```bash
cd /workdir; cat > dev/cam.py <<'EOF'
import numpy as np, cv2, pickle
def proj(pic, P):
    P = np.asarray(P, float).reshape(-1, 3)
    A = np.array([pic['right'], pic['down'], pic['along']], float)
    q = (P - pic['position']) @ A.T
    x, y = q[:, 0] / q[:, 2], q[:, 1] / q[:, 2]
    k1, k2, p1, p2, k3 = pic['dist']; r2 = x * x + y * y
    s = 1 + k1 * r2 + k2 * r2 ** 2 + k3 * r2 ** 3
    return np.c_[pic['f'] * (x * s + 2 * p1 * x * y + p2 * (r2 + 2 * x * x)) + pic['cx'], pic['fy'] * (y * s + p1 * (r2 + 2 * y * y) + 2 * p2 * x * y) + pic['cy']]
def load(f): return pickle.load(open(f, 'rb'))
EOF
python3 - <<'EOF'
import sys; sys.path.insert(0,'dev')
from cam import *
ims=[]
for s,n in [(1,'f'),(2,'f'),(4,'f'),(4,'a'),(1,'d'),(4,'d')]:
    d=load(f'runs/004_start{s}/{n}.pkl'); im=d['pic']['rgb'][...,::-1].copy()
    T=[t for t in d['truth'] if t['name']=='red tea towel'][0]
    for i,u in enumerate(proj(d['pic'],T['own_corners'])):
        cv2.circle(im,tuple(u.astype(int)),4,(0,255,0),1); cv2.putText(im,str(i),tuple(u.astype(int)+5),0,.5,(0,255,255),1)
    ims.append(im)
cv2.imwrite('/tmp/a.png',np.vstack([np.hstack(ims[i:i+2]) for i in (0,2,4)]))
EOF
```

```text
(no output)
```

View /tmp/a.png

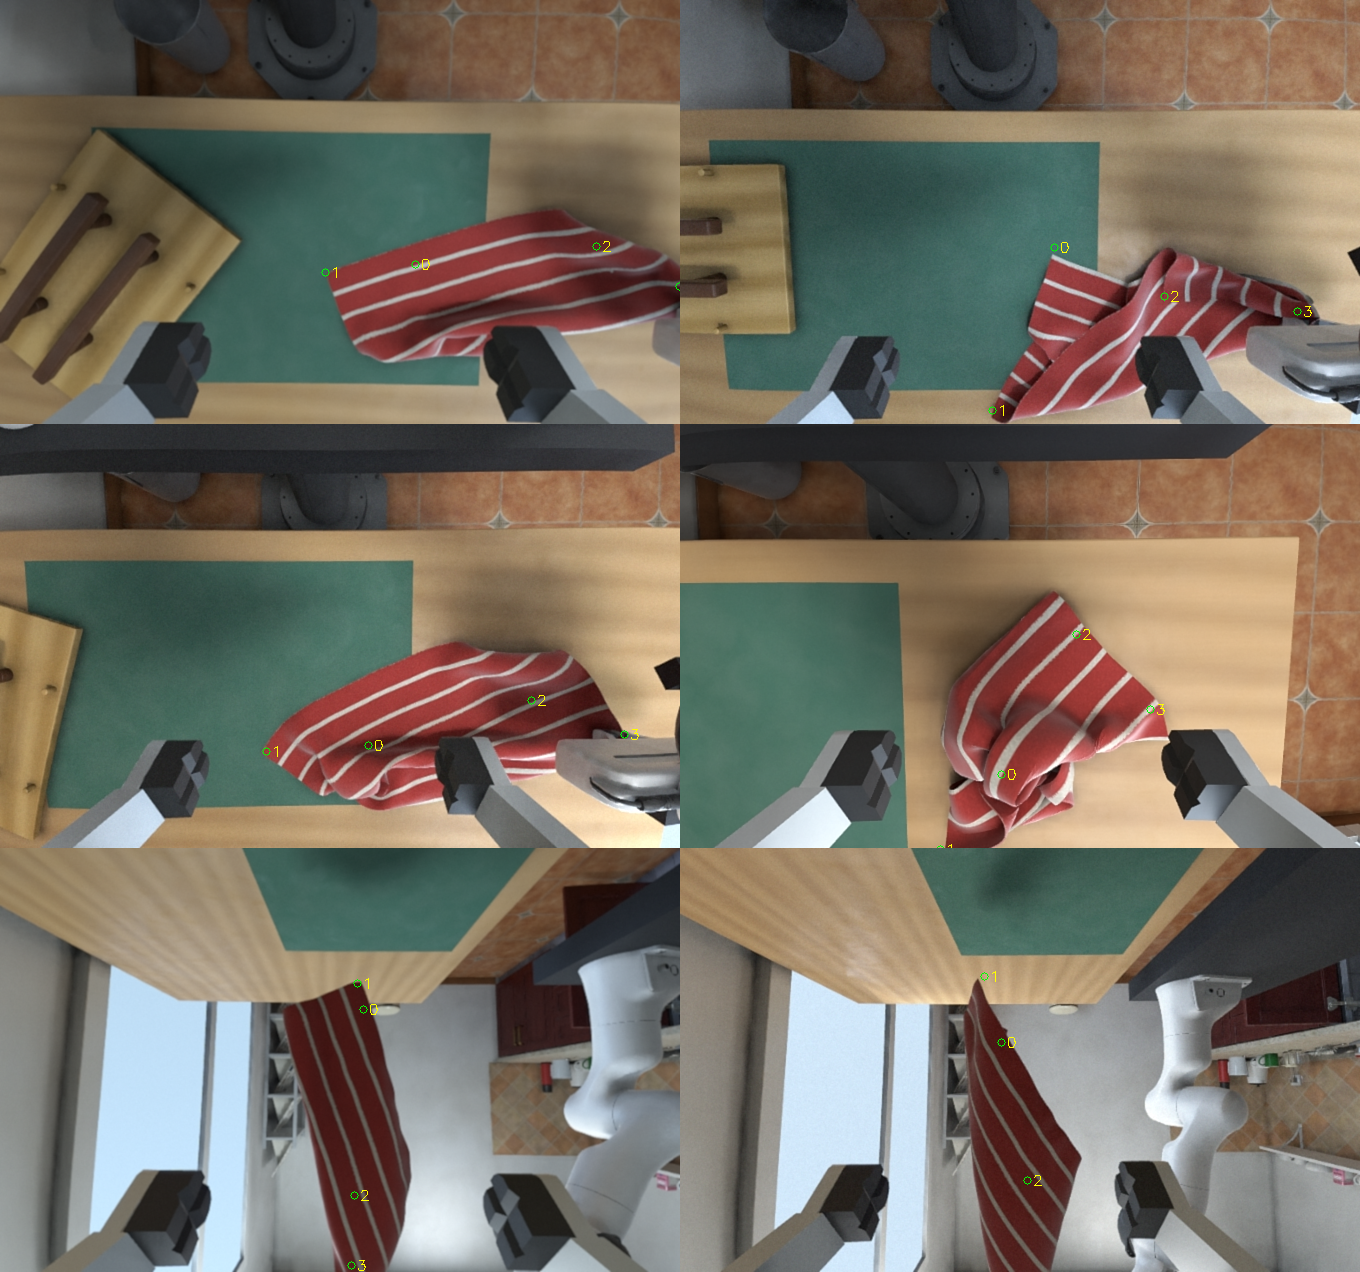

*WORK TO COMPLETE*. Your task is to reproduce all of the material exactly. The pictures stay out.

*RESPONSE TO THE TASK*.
```bash
cd /workdir; cat > dev/cam.py <<'EOF'
import numpy as np, cv2, pickle
def proj(pic, P):
    P = np.asarray(P, float).reshape(-1, 3)
    A = np.array([pic['right'], pic['down'], pic['along']], float)
    q = (P - pic['position']) @ A.T
    x, y = q[:, 0] / q[:, 2], q[:, 1] / q[:, 2]
    k1, k2, p1, p2, k3 = pic['dist']; r2 = x * x + y * y
    s = 1 + k1 * r2 + k2 * r2 ** 2 + k3 * r2 ** 3
    return np.c_[pic['f'] * (x * s + 2 * p1 * x * y + p2 * (r2 + 2 * x * x)) + pic['cx'], pic['fy'] * (y * s + p1 * (r2 + 2 * y * y) + 2 * p2 * x * y) + pic['cy']]
def load(f): return pickle.load(open(f, 'rb'))
EOF
python3 - <<'EOF'
import sys; sys.path.insert(0,'dev')
from cam import *
ims=[]
for s,n in [(1,'f'),(2,'f'),(4,'f'),(4,'a'),(1,'d'),(4,'d')]:
    d=load(f'runs/004_start{s}/{n}.pkl'); im=d['pic']['rgb'][...,::-1].copy()
    T=[t for t in d['truth'] if t['name']=='red tea towel'][0]
    for i,u in enumerate(proj(d['pic'],T['own_corners'])):
        cv2.circle(im,tuple(u.astype(int)),4,(0,255,0),1); cv2.putText(im,str(i),tuple(u.astype(int)+5),0,.5,(0,255,255),1)
    ims.append(im)
cv2.imwrite('/tmp/a.png',np.vstack([np.hstack(ims[i:i+2]) for i in (0,2,4)]))
EOF
```

```text
(no output)
```

View /tmp/a.png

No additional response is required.